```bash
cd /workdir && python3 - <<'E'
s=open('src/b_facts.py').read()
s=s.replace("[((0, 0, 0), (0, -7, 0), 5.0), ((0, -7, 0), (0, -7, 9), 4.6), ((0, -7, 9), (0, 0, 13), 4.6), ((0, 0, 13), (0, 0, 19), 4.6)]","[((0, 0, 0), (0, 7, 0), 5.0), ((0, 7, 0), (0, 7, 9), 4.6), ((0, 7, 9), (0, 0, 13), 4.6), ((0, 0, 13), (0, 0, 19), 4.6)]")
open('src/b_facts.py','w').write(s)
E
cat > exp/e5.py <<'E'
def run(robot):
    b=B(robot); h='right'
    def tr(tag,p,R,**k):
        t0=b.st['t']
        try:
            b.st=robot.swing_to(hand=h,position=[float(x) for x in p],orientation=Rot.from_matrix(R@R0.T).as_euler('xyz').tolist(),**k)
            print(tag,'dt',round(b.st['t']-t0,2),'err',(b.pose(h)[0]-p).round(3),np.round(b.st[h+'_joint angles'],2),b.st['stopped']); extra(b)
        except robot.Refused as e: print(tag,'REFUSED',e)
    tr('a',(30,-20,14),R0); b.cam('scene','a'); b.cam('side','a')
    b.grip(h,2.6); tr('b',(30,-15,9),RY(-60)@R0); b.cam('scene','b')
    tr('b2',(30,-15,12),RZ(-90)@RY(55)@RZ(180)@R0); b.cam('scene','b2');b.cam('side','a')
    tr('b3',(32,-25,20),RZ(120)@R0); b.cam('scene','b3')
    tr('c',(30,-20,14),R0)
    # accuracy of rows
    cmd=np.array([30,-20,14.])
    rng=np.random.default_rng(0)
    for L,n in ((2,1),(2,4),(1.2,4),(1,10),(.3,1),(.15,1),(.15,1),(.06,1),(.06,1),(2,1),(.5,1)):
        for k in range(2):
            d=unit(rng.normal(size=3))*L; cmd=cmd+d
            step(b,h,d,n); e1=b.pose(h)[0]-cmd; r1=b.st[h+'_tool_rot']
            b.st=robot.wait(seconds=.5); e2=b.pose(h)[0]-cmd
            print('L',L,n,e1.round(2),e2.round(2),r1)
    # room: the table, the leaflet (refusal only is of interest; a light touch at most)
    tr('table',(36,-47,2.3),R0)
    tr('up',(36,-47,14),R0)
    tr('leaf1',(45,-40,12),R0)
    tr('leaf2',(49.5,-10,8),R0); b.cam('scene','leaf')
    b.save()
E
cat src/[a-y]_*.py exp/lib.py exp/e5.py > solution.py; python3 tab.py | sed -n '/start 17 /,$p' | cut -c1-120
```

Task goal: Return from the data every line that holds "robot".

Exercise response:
def run(robot):
    b=B(robot); h='right'
            b.st=robot.swing_to(hand=h,position=[float(x) for x in p],orientation=Rot.from_matrix(R@R0.T).as_euler('xyz').tolist(),**k)
        except robot.Refused as e: print(tag,'REFUSED',e)
            b.st=robot.wait(seconds=.5); e2=b.pose(h)[0]-cmd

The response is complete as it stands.